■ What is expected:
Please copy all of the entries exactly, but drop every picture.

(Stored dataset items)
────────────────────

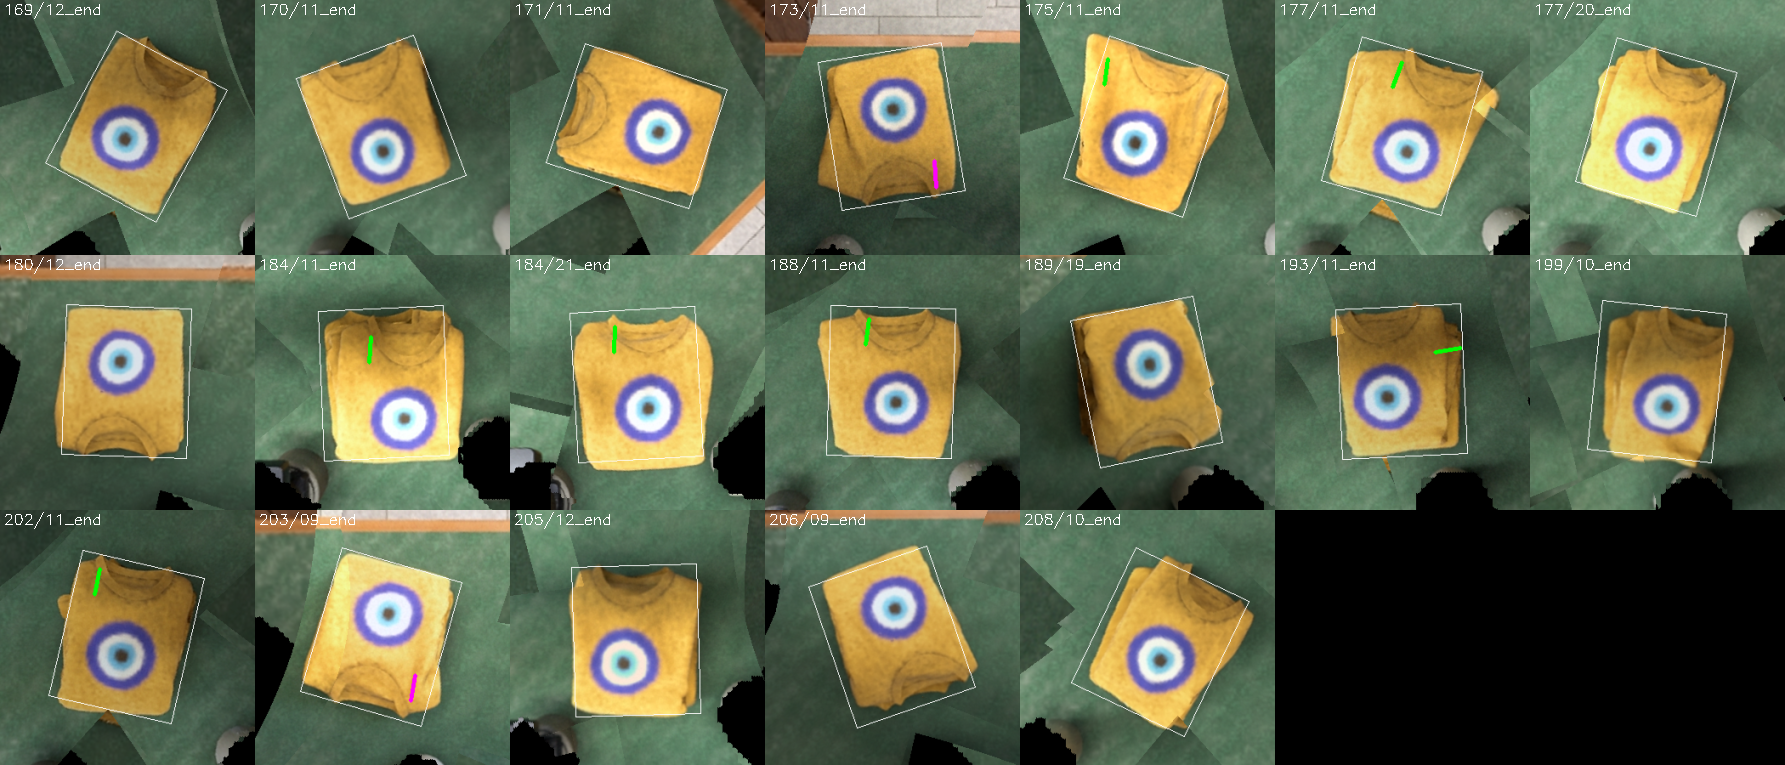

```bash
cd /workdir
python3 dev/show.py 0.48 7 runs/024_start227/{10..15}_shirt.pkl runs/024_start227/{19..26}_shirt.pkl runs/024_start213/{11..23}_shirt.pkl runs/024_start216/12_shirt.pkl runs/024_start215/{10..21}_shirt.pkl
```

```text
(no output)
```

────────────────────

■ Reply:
```bash
cd /workdir
python3 dev/show.py 0.48 7 runs/024_start227/{10..15}_shirt.pkl runs/024_start227/{19..26}_shirt.pkl runs/024_start213/{11..23}_shirt.pkl runs/024_start216/12_shirt.pkl runs/024_start215/{10..21}_shirt.pkl
```

```text
(no output)
```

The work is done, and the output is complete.